The statutes relied upon by Cooke do not require that he be permitted to intervene. He is not a necessary party to a complete determination of the question involved, nor does he have such an interest in the controversy adverse to the plaintiff as is referred to in section 231 and section 236. His interest in augmenting the fund allocable to the plaintiffs in the accounting is the same as that of the plaintiffs, and is not adverse to them.
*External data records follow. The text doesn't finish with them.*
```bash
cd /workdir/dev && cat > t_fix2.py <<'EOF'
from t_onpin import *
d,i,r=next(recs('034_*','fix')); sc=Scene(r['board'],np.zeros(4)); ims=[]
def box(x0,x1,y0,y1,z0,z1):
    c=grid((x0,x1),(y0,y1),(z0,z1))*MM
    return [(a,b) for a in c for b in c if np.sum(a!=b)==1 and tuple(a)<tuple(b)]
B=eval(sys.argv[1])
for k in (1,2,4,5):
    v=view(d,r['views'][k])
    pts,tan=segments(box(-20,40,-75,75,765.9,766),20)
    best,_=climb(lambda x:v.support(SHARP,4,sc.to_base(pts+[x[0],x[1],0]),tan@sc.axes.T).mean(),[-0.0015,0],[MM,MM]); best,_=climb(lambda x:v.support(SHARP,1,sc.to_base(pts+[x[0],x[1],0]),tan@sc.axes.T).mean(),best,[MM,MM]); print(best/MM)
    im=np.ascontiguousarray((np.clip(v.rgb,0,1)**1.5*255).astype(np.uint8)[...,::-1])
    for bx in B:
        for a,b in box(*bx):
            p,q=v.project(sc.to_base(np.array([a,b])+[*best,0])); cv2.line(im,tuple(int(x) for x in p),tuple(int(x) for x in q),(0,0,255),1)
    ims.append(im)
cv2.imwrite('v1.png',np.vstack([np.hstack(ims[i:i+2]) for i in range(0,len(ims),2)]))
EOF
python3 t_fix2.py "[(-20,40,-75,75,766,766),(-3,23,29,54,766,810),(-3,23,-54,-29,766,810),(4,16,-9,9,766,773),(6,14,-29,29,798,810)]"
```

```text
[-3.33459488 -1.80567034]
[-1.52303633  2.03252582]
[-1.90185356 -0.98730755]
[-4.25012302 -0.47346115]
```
He has no interest in the property — the fund — as provided in section 237. Both parties apparently object to his intervention, and therefore the defendant does not seek to bring him in as provided in section 238. He does not claim property, money, effects or credits attached, as provided in section 241.

The controversy between the plaintiffs, the Tankersley group, and the defendants, the Trapp group, is real, and there is no contention by Cooke that the Tankersley group will not strive to secure as large a share of the profits from the joint adventure as possible. The fact that Cooke’s presence as a party might augment the portion of the profits allocable to the Tankersley Construction Company, and that he is to be paid out of such profits, is indirect and remote and does not justify his intervention. 47 C. J. 105, note 84.

The rule is that, except where the presence of a party is necessary to a determination of the controversy, an order denying intervention on the part of even a proper party, who is not also a necessary party, will not be disturbed on appeal except where a clear abuse of discretion is shown. 47 C.J. 108; Gibson v. Ferrell, 77 Kan. 454, 94 P. 783.

Affirmed.

*637DAVISON, V.C.J., and RILEY, WELCH, CORN, and GIBSON, JJ., concur.